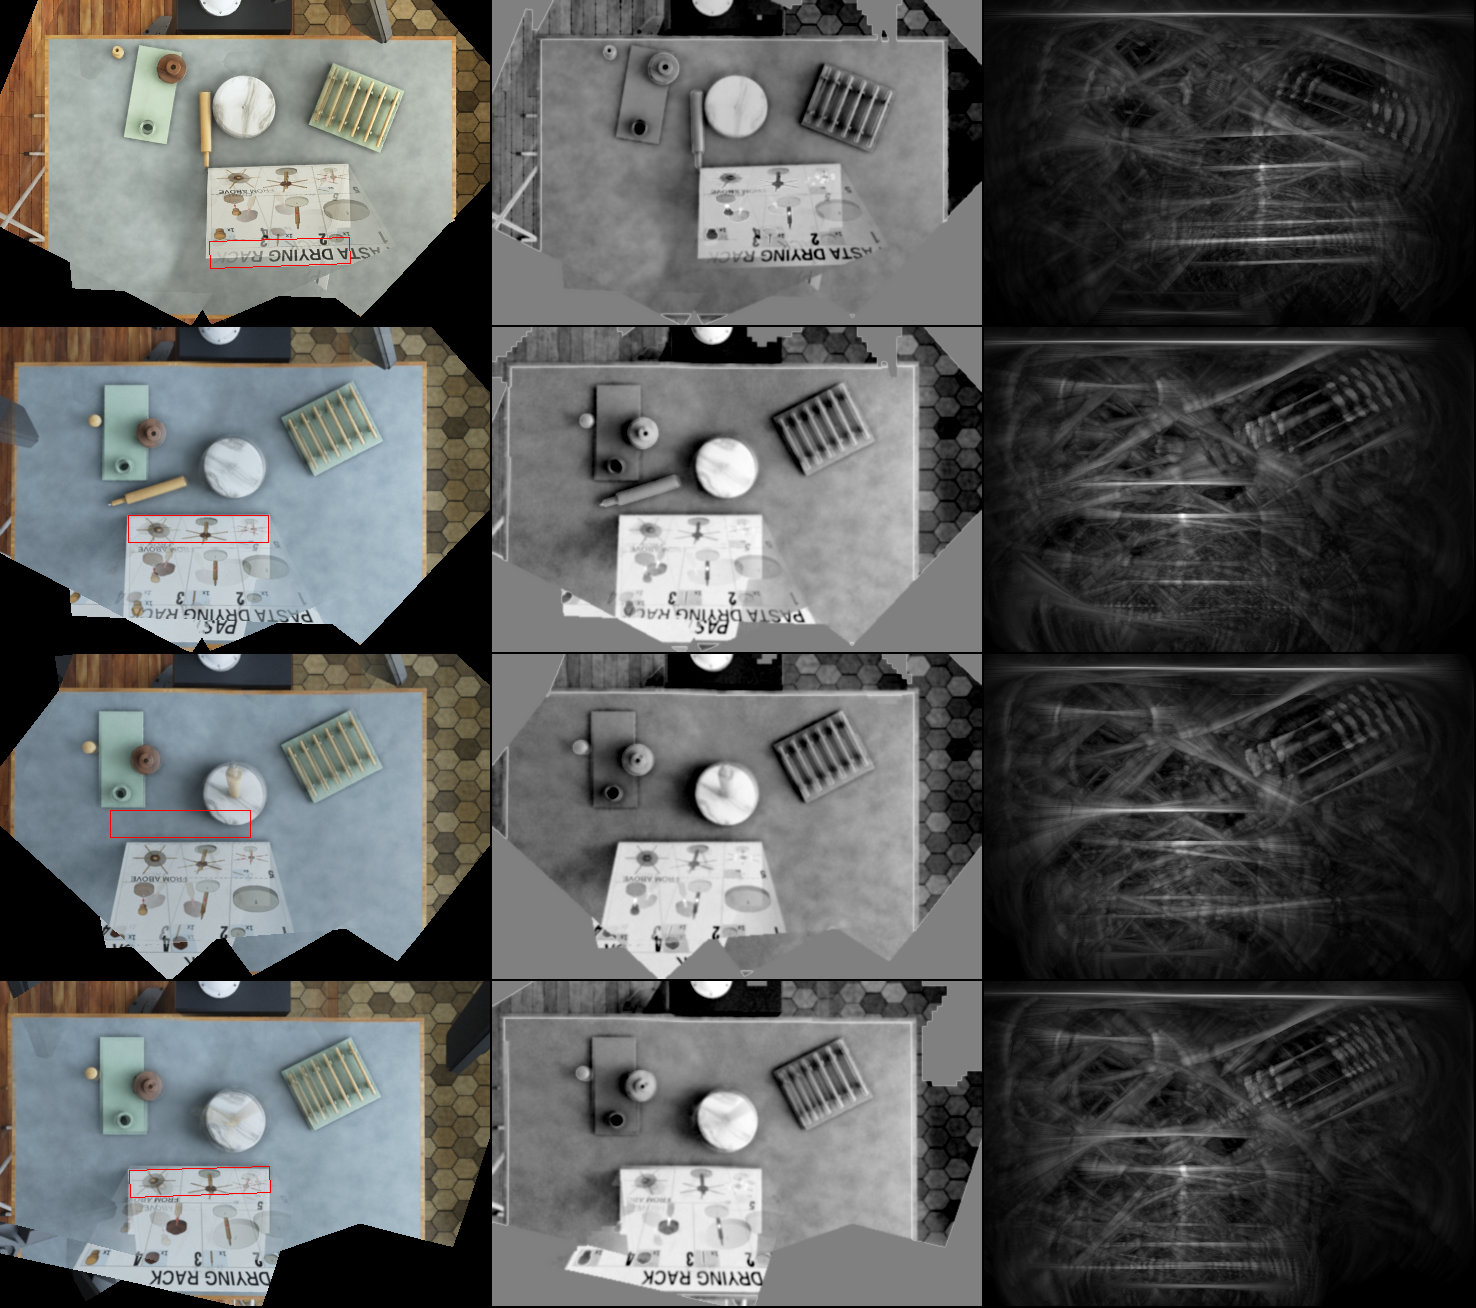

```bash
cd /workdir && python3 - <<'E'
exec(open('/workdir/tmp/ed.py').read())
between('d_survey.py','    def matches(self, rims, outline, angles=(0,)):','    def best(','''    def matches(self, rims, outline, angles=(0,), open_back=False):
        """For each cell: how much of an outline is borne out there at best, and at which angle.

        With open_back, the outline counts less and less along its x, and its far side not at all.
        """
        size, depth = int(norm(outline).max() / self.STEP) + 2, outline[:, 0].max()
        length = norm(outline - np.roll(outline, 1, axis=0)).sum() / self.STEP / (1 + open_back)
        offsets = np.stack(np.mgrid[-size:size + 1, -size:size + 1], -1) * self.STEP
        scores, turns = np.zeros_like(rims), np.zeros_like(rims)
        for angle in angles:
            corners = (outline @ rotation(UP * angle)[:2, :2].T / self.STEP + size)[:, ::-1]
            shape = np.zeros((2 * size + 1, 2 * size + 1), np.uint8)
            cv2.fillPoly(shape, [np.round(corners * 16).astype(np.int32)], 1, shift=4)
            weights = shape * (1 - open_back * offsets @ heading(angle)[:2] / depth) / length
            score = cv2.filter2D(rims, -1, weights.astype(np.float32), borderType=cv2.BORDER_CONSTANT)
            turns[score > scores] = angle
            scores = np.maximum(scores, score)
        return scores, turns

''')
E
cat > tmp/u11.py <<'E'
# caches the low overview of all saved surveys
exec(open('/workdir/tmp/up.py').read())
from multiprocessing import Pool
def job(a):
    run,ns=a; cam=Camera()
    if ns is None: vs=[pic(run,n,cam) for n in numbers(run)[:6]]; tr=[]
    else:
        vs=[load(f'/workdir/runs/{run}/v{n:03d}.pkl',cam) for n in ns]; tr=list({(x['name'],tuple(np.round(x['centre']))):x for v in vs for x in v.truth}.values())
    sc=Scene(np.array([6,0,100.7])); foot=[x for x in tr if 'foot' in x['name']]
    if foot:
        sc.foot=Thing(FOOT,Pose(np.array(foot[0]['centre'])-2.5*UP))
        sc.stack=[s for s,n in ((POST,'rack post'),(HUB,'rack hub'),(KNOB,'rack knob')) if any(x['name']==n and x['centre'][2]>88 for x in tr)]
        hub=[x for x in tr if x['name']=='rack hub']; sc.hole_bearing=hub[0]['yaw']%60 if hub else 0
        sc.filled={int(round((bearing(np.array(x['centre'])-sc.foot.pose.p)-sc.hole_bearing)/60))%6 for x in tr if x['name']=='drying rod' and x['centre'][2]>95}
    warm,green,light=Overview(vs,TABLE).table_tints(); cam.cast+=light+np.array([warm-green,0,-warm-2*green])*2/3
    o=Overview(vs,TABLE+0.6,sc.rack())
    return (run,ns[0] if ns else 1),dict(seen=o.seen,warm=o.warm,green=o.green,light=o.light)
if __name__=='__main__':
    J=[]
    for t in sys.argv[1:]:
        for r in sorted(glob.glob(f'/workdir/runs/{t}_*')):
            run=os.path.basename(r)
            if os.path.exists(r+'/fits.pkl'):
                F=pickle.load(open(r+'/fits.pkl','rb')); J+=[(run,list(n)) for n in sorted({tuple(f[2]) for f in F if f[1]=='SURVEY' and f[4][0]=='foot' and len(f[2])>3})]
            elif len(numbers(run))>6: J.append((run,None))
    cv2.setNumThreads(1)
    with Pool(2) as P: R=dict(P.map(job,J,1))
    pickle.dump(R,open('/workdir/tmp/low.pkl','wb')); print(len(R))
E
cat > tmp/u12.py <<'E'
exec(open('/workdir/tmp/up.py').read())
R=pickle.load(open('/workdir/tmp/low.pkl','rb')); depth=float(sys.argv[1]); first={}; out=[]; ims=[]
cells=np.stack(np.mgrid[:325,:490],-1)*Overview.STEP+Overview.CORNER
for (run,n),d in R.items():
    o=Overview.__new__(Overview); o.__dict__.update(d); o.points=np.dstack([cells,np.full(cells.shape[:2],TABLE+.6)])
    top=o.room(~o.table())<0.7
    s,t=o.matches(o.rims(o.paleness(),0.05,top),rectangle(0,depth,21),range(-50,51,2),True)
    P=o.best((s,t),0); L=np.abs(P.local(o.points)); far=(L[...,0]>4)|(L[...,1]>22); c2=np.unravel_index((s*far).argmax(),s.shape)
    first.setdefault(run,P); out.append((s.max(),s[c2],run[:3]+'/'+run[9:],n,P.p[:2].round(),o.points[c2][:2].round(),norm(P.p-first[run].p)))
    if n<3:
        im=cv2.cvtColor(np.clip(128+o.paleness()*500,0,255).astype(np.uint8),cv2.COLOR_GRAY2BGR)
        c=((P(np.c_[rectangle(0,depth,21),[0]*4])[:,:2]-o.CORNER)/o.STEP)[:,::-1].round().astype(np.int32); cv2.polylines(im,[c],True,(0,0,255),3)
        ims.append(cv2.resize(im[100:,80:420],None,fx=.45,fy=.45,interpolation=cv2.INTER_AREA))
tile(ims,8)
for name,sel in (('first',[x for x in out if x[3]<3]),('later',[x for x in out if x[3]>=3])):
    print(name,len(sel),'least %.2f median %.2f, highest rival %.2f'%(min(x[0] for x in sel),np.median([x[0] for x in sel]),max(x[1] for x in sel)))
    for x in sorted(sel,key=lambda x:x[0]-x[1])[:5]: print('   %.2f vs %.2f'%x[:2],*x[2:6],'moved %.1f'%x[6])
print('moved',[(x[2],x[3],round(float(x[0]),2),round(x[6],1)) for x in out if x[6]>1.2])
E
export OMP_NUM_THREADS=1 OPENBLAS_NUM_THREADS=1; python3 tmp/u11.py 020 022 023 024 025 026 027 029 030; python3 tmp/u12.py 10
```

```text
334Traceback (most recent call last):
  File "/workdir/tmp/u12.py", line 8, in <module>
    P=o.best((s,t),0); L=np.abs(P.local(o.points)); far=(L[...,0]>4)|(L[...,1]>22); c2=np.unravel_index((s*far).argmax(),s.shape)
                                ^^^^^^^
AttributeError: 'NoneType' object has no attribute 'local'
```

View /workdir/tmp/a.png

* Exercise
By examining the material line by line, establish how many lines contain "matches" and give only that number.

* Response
2